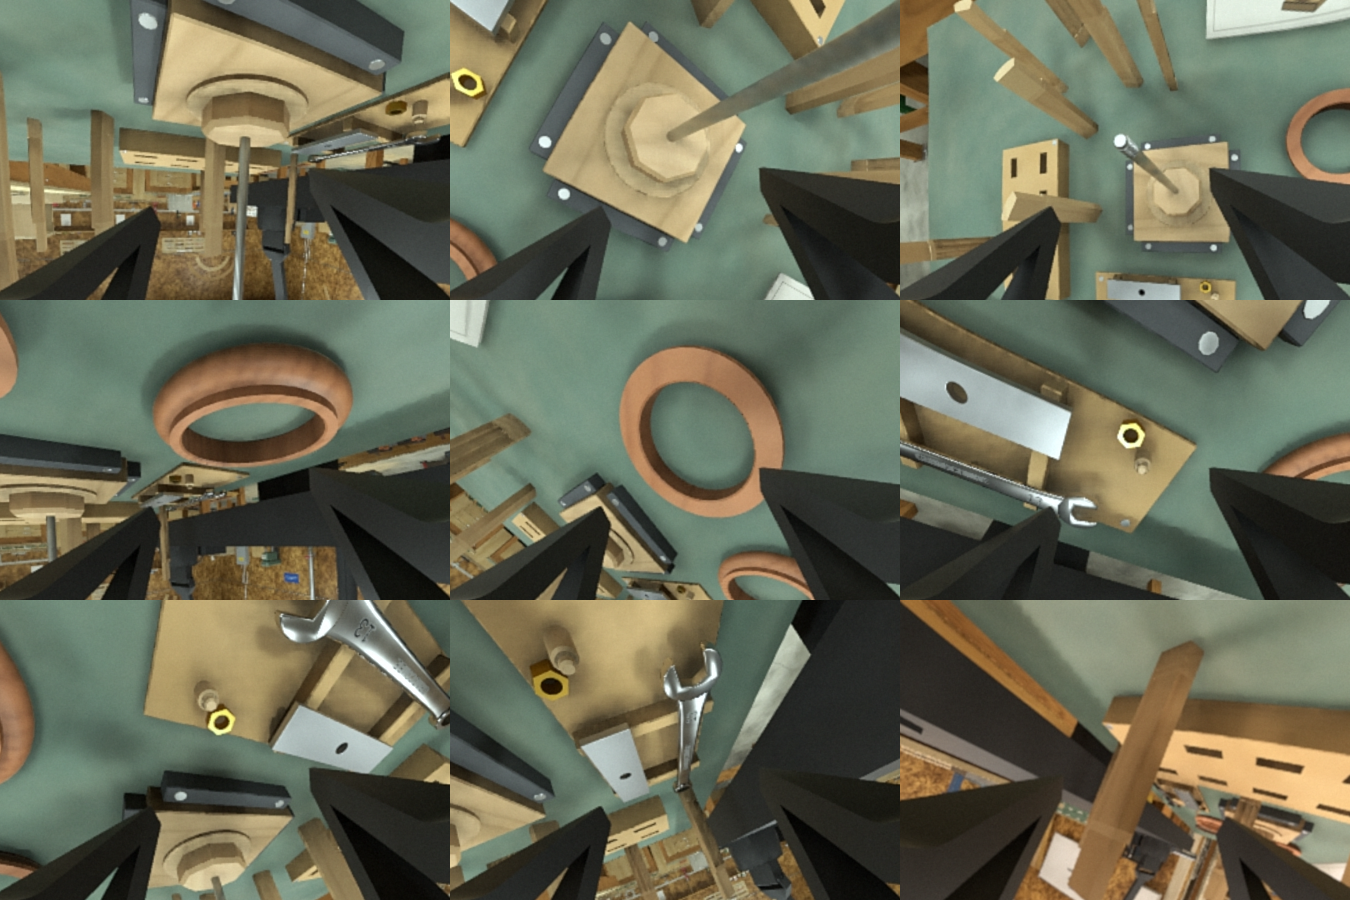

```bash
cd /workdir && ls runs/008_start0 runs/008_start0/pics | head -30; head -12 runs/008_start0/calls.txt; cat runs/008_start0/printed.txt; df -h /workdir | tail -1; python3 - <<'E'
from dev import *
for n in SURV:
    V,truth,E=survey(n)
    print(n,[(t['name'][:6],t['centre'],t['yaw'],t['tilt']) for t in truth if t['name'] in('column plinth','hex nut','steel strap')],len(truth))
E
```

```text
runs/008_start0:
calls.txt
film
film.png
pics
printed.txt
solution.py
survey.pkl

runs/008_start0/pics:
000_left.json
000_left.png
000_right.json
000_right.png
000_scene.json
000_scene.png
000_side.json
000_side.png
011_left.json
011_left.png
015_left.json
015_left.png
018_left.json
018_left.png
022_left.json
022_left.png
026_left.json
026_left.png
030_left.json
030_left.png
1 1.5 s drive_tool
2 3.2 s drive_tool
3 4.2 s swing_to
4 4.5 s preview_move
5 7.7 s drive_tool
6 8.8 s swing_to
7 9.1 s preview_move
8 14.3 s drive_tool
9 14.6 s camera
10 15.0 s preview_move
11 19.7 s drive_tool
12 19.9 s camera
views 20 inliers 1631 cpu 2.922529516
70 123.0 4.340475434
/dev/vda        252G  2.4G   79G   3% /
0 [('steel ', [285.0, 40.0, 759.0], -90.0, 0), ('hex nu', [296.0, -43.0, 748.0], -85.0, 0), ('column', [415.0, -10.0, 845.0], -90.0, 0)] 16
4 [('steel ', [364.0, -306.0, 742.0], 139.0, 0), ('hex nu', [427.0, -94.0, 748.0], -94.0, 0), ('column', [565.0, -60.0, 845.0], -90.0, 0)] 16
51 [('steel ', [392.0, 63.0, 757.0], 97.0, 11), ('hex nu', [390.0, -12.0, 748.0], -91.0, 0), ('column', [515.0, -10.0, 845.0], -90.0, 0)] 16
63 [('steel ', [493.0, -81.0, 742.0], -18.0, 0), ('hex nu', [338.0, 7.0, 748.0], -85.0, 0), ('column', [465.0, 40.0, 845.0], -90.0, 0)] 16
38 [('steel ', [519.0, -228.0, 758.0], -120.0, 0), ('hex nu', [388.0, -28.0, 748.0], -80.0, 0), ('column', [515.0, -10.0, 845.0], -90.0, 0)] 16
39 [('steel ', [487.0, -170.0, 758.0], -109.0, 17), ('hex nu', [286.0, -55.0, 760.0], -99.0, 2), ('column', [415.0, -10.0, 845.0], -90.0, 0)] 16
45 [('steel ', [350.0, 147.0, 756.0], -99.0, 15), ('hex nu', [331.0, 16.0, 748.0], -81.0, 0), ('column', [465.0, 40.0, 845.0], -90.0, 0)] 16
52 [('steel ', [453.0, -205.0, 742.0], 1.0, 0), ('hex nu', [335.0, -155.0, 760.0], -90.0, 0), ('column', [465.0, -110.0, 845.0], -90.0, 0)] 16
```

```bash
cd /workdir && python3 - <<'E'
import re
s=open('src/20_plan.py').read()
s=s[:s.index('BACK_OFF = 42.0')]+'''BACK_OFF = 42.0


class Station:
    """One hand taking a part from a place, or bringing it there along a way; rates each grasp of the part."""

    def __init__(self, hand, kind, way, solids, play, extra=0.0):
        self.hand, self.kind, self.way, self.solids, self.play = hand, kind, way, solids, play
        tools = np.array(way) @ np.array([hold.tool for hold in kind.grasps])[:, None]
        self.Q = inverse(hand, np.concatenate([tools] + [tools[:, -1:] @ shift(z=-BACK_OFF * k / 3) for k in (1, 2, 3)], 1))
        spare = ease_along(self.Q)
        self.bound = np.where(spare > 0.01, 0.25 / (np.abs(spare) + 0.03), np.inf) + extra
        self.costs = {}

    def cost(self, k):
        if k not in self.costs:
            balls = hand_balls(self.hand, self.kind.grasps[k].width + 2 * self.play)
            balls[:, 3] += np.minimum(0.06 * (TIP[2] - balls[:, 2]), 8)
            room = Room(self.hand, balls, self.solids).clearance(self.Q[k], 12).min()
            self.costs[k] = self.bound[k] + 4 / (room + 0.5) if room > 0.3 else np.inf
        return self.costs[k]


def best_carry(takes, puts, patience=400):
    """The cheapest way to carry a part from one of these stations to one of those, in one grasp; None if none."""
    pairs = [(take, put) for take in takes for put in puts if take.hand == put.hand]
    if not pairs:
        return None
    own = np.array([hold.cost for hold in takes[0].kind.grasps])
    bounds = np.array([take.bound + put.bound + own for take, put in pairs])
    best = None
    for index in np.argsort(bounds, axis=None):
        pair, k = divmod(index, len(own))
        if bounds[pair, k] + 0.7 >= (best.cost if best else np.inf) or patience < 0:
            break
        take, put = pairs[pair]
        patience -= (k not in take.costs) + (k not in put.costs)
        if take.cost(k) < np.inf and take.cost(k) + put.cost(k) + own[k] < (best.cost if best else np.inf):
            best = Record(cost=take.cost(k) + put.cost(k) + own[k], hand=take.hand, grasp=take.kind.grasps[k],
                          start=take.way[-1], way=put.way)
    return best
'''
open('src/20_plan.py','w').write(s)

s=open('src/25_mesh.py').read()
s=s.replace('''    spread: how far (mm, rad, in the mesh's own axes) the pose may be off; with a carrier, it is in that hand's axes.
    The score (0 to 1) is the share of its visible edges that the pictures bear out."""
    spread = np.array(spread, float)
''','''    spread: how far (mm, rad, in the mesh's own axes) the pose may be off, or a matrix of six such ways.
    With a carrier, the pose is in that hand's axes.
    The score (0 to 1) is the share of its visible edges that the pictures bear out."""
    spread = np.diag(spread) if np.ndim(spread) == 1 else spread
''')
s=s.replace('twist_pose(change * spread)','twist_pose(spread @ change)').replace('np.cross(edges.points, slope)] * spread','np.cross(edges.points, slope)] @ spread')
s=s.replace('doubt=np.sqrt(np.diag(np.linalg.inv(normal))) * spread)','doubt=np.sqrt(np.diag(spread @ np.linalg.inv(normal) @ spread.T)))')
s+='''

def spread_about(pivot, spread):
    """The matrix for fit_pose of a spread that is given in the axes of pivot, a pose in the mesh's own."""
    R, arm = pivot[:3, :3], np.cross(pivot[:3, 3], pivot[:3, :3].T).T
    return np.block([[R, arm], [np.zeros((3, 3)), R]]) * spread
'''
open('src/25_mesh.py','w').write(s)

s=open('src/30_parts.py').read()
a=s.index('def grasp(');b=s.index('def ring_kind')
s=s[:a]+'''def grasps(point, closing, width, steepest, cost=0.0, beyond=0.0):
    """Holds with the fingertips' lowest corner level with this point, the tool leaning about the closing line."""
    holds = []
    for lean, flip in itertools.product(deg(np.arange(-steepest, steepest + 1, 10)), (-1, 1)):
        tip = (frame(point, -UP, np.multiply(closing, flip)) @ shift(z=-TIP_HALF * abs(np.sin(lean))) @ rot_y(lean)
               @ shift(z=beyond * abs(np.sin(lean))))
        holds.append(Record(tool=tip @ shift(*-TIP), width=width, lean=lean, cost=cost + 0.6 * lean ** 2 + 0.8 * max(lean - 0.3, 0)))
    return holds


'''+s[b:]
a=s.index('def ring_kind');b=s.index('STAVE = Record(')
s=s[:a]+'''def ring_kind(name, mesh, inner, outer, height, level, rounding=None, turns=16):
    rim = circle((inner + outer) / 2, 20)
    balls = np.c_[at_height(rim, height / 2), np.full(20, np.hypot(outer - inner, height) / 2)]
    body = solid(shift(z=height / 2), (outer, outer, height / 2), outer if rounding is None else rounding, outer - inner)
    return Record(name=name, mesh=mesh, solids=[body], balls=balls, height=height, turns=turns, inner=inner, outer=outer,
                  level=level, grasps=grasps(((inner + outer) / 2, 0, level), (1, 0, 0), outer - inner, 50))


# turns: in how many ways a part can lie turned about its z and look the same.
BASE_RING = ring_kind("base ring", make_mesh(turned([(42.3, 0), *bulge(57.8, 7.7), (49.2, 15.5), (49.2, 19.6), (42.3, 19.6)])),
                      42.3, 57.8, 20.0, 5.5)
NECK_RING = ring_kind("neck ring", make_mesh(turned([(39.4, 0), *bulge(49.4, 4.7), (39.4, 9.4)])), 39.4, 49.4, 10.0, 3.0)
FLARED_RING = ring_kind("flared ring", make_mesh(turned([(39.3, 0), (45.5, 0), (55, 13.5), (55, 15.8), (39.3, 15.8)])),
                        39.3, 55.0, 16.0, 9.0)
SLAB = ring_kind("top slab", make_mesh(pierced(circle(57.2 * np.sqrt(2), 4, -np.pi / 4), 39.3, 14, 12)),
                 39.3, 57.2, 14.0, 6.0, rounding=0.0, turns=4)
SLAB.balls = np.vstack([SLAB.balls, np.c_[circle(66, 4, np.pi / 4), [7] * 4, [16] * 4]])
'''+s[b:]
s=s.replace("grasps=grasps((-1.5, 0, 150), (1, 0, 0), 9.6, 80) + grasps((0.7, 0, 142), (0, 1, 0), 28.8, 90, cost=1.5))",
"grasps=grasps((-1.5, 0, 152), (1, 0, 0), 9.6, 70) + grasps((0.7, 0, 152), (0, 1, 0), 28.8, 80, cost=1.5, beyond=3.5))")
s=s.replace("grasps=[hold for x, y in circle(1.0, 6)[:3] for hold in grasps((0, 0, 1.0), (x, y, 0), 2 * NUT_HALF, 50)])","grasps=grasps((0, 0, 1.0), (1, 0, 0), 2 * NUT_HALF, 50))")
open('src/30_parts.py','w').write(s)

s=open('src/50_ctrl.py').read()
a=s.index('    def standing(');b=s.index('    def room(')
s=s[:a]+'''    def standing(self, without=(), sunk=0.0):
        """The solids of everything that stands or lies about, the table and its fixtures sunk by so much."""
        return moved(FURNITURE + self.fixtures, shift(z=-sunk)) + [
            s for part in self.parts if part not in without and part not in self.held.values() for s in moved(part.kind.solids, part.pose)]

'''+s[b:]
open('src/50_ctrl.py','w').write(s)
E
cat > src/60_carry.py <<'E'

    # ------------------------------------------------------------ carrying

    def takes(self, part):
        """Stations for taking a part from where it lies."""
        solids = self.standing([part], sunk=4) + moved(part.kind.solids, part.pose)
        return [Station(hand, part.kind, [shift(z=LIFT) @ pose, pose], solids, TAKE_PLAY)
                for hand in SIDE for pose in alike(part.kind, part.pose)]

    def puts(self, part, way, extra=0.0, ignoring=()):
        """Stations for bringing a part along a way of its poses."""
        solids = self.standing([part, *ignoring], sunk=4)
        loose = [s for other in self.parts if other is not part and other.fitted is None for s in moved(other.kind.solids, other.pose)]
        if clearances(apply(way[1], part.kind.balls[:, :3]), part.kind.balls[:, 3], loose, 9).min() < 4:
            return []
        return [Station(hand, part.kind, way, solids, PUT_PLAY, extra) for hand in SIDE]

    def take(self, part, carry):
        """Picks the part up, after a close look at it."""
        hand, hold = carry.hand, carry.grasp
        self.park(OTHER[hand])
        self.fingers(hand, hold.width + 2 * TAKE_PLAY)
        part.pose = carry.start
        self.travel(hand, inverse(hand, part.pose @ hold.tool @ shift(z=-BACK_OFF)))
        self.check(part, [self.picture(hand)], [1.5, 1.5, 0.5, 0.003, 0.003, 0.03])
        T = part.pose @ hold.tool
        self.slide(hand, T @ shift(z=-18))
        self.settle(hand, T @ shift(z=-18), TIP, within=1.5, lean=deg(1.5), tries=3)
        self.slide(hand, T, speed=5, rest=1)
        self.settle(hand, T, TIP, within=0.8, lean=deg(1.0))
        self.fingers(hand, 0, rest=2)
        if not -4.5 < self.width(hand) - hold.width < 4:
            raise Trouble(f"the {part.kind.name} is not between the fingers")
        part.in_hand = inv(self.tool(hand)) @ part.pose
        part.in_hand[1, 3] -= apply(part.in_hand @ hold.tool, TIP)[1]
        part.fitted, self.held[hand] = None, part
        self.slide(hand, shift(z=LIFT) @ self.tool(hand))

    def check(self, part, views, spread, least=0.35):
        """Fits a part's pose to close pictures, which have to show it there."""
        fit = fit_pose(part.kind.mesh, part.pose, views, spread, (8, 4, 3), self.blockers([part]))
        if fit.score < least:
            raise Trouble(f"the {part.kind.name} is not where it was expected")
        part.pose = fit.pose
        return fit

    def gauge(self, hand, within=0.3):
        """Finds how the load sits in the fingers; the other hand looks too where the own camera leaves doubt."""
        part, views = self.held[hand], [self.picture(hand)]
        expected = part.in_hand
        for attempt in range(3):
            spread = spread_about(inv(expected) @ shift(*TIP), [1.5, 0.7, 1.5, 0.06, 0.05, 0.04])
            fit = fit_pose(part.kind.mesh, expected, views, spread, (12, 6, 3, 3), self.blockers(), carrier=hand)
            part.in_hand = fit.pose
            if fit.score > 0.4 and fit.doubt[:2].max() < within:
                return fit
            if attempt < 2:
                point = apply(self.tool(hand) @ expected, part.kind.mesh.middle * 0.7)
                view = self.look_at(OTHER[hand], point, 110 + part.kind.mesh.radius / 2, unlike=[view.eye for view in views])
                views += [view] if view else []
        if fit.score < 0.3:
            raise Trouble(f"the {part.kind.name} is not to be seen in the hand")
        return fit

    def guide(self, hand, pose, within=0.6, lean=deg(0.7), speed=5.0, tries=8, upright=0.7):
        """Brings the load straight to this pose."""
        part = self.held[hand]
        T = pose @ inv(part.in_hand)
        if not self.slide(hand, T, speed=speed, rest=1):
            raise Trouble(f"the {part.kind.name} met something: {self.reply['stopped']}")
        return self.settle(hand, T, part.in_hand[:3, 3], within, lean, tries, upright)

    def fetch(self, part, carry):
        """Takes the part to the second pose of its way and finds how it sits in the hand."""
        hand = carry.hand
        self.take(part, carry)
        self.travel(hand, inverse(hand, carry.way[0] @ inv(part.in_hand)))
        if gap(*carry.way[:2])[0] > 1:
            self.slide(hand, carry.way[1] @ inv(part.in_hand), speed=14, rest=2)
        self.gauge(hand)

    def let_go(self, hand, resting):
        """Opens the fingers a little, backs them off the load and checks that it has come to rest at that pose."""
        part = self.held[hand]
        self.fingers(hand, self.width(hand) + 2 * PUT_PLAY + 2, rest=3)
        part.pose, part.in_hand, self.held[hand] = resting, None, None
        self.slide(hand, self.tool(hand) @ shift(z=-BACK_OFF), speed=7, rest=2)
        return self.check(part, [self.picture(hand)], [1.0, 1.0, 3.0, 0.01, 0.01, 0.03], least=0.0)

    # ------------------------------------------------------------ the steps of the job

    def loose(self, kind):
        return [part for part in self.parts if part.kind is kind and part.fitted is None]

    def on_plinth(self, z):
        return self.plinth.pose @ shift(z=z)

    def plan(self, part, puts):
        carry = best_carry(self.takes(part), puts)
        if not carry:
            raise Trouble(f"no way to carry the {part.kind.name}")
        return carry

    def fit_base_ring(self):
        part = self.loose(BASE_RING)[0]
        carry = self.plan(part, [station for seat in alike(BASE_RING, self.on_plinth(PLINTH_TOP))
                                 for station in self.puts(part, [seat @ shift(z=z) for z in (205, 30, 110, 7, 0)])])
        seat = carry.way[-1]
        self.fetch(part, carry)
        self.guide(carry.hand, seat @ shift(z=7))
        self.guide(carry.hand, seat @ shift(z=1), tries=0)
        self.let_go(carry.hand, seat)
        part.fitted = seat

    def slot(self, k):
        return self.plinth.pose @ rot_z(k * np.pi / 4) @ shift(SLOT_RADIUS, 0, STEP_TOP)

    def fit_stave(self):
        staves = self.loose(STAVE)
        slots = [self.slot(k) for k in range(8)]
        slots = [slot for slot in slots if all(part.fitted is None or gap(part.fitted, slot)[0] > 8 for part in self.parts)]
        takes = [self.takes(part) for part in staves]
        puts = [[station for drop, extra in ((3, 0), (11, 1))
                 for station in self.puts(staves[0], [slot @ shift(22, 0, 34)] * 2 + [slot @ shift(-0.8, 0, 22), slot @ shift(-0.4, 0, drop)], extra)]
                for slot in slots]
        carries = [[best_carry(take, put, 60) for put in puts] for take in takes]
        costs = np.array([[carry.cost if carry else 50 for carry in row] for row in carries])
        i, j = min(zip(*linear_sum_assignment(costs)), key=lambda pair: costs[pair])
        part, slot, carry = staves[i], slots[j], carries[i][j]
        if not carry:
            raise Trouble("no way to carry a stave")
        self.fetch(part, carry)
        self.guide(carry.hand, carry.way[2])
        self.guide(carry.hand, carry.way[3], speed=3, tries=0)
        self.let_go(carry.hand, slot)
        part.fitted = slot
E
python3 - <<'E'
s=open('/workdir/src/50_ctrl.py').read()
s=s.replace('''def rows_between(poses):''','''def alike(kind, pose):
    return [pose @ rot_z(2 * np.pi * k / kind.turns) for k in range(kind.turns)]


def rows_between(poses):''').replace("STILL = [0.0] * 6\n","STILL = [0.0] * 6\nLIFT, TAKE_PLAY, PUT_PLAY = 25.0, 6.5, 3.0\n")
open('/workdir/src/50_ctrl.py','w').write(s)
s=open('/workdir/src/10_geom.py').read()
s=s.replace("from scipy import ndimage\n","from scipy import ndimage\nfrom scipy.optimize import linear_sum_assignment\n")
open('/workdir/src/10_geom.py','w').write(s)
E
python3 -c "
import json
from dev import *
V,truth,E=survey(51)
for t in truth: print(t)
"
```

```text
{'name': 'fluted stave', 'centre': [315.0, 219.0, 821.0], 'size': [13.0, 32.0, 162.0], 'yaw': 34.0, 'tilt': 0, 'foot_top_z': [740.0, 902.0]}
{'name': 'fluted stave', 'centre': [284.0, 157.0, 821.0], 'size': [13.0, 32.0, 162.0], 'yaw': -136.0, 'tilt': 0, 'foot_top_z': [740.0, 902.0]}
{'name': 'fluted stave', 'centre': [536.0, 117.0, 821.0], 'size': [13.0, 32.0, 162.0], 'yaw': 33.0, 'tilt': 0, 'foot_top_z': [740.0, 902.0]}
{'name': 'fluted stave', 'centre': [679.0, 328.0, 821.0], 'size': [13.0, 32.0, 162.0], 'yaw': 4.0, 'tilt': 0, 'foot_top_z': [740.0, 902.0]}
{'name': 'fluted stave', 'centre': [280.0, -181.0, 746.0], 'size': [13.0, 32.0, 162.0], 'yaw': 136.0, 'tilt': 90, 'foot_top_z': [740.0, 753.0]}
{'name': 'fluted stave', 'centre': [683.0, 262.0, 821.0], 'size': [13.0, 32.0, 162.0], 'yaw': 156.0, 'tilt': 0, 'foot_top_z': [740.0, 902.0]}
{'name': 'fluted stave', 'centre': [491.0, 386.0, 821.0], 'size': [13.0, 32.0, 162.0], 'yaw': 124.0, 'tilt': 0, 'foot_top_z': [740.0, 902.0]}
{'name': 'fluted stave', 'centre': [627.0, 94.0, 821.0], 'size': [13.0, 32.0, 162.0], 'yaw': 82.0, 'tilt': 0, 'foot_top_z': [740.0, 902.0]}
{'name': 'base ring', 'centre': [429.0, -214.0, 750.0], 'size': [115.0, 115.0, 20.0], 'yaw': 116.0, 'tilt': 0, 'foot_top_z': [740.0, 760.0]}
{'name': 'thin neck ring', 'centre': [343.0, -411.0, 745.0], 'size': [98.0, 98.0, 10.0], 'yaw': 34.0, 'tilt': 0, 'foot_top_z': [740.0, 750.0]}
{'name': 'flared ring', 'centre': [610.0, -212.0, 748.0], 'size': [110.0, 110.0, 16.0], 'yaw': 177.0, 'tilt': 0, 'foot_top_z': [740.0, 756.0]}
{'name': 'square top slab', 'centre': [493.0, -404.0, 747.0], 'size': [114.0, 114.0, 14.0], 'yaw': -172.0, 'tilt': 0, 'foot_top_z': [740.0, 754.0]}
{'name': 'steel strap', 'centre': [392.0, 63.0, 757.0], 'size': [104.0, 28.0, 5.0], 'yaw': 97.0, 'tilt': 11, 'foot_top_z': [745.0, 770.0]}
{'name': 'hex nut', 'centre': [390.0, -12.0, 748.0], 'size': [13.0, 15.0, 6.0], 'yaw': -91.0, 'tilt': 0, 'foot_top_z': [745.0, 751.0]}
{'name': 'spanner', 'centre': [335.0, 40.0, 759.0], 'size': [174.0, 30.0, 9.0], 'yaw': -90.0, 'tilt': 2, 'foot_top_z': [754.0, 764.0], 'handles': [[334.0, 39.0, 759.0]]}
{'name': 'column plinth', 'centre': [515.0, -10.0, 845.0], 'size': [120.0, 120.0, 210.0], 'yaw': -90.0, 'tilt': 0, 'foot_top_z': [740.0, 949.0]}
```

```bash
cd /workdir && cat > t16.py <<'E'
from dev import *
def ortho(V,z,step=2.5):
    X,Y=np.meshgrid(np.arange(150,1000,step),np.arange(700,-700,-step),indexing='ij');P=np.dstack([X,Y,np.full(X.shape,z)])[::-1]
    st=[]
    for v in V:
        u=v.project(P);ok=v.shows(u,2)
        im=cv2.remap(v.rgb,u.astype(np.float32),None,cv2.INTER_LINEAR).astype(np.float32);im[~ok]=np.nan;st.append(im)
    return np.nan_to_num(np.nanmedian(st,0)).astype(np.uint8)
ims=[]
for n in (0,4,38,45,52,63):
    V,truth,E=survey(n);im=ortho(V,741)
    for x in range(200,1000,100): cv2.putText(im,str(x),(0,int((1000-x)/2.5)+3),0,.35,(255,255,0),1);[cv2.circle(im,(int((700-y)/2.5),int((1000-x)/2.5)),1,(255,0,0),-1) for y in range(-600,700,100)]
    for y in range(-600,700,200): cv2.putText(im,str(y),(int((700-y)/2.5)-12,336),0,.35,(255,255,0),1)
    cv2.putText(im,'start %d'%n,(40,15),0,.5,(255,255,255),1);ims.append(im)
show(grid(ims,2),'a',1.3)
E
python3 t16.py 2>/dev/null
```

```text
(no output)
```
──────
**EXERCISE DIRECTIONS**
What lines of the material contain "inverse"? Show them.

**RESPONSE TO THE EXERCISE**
        self.Q = inverse(hand, np.concatenate([tools] + [tools[:, -1:] @ shift(z=-BACK_OFF * k / 3) for k in (1, 2, 3)], 1))
        self.travel(hand, inverse(hand, part.pose @ hold.tool @ shift(z=-BACK_OFF)))
        self.travel(hand, inverse(hand, carry.way[0] @ inv(part.in_hand)))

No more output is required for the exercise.